If there was no tendency for phase alignment of the QBO in the annual cycle, then the evolution of the QBO during some time period would be independent of the phase of the QBO in the annual cycle at the beginning of that period. To see if this is true, we examine the evolution of a QBO with integer year period, for four different experiments with the initial QBO phase in the annual cycle differing by phase *π*/2 between each.

To initialize the QBO in a certain phase with the annual cycle, care has to be taken, because the QBO parameterization scheme described in Eqs. (2) and (3) does not specify any initial conditions: the QBO will evolve from any perturbation of nonzero equatorial winds [this is described in Plumb (1977)]. To initialize the phase of the QBO with the annual cycle, the equatorial winds have to be initialized appropriately. This is done by initializing each model run with a relaxation scheme applied in the Tropics to relax the zonal mean wind toward the desired QBO winds.
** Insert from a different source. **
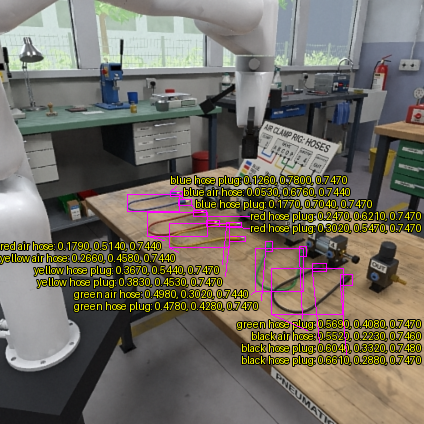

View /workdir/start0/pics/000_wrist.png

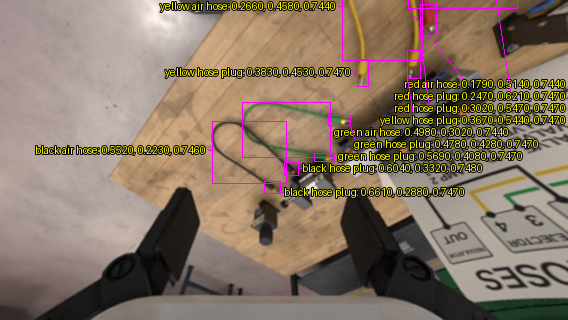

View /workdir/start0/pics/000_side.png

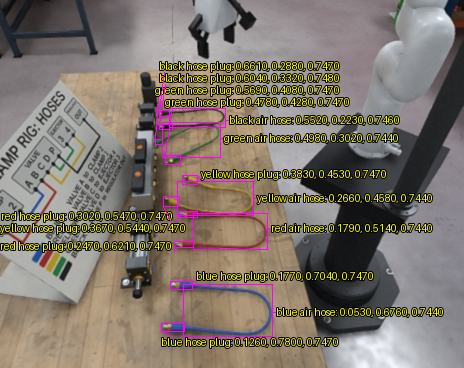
The wave forcing parameter *F*_{0} is chosen to give a QBO of average period 2 yr: for Φ_{0} = 285 m, trial and error leads to taking *F*_{0} = 1.2.

Figure 4 shows the evolution of the QBO in the annual cycle for four such experiments. For each model run, the time evolution of the QBO phase *u*_{EW} at 22.7 km (in log pressure height, corresponding to 39 mb) is plotted. It can be seen that although the QBO is initially in a different phase of the annual cycle for the four different runs, after an “adjustment time” has elapsed (up to 5 yr), the chosen QBO phase always falls within the same region of the annual cycle (about 0.2–0.5: around NH autumn) for all four experiments. In other words, the QBO aligns itself into a naturally preferred phase with the annual cycle.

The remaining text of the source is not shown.